In an attempt to identify some specifics of her sexual experiences, I asked Pam when she experienced orgasm. She replied that the timing of her orgasm was ‘a moving feast’ and that she could orgasm before, during or after intercourse.

“Even Sharon Stone admits that she did women a disservice in ‘Basic Instinct’ by suggesting that they could reach an orgasm in about 30 seconds flat. This is just not how the female body works, and anyone who suggests otherwise is either a good actress, deluded or blessed by the gods.” (p17 Bluffer’s Guide to Women 1998)

Are these women bluffing or are they just incredibly lucky? If this approach works for you then definitely stick with it!

Fantasy sex where orgasms just happen

I was interested to find out some more details in order to find parallels with other women’s experiences. However, Pam replied that sex was not a subject that could be analysed. She suggested that orgasms just happened naturally, flowing from the passion of the sexual act.

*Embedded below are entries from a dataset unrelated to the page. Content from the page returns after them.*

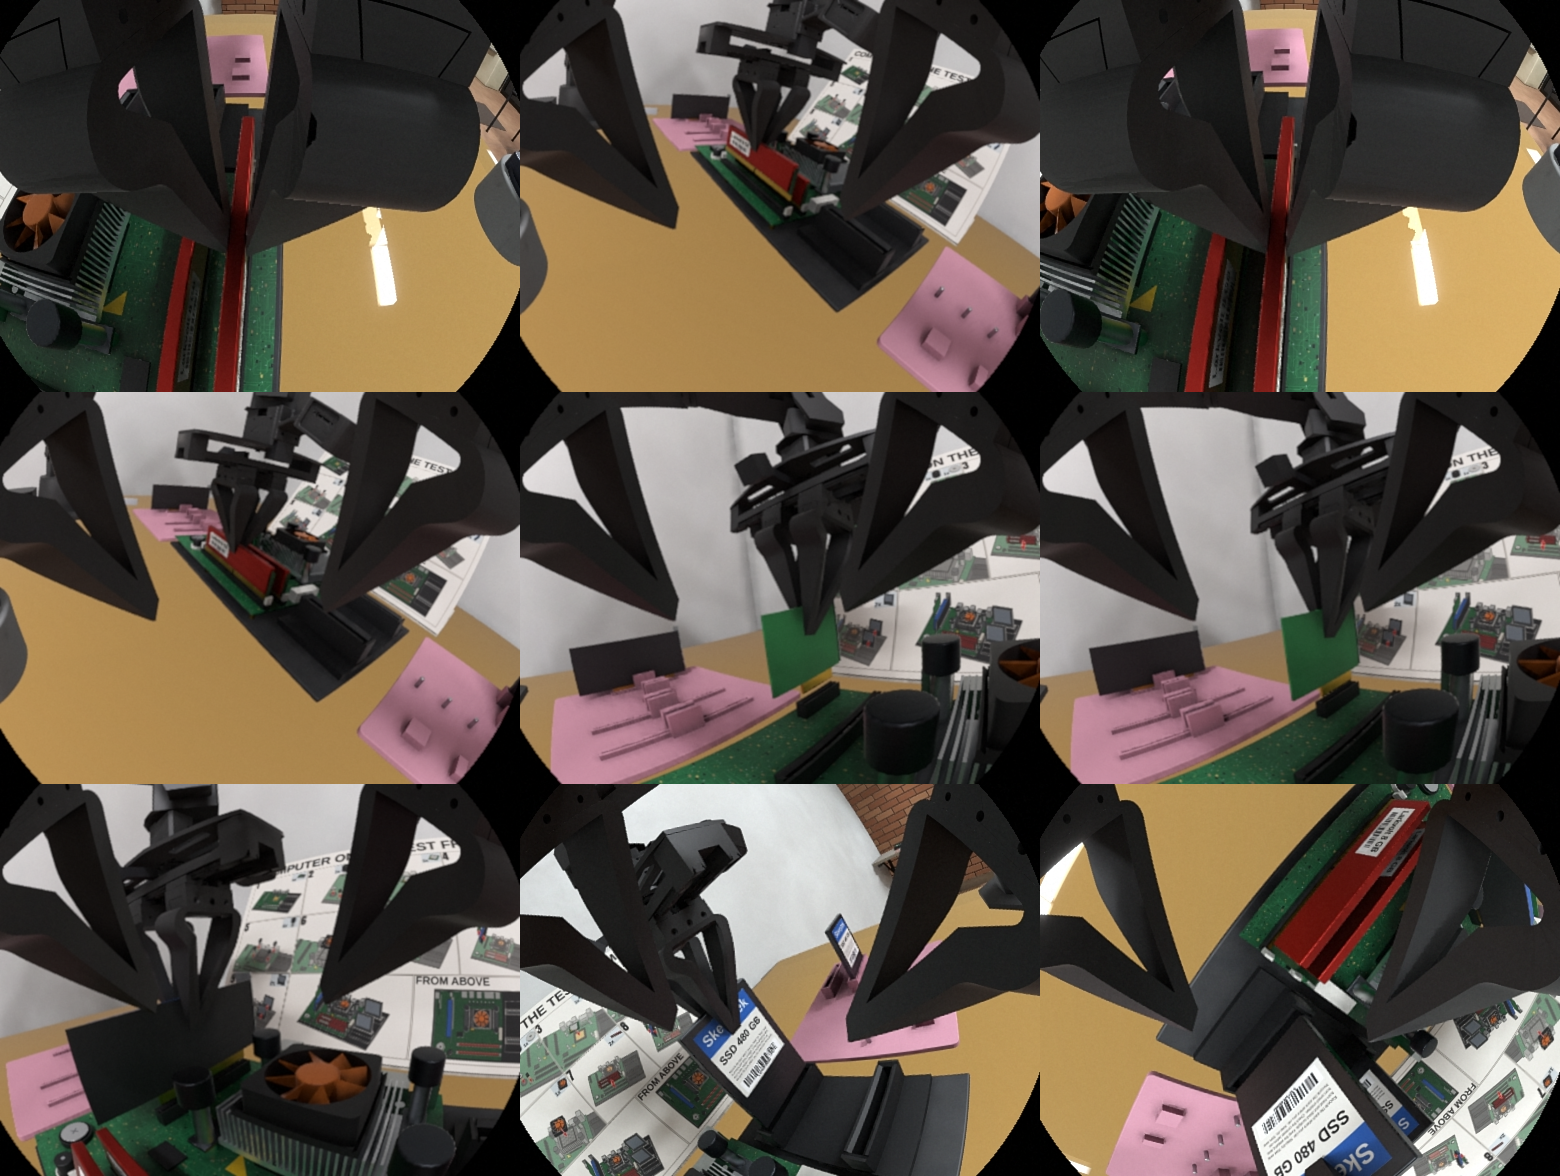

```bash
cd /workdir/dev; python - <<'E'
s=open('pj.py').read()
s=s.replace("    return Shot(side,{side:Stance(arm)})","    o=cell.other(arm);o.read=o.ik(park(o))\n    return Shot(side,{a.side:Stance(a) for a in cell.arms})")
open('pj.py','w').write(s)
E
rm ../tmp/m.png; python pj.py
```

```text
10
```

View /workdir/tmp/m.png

Unfortunately, people get away with claiming complete nonsense about sex just because no one challenges the common sense of their assertions. For example, eight-year-old girls may touch their genitals innocently but this is very different to the kind of adult sexual activity that leads to orgasm. As many women never experience real female orgasms they can bluff and be bluffed surprisingly easily.

I asked Pam whether she had continued to masturbate. She replied that masturbation was ‘but a sneeze’ compared with the orgasms she enjoyed with her partner. Men continue to masturbate throughout their lives but women often imply that the emotional rewards of a sexual relationship replace any need to masturbate.

We all draw different conclusions from interpreting our sexual experiences. After thirty years in a relationship, Pam told me that she could not recall even one serious argument. She and her partner bickered endlessly about trivial matters but had never fallen out over anything serious (even though they had raised children together).

This experience is so different from my own, or that of other couples I have observed, that it is easy to react cynically. Perhaps Pam’s idea of bickering was my idea of a full-scale war. However, let’s be generous and allow that anything is possible, even the ‘perfect’ match. One explanation for this anomaly could be that the couple place few demands on each other.

Presumably, for a fortunate few, the erotic stories describing the overwhelming sexual arousal that fictional women have from vaginal penetration are a reality. For the rest of us these stories remain in the realm of fiction – frankly unachievable.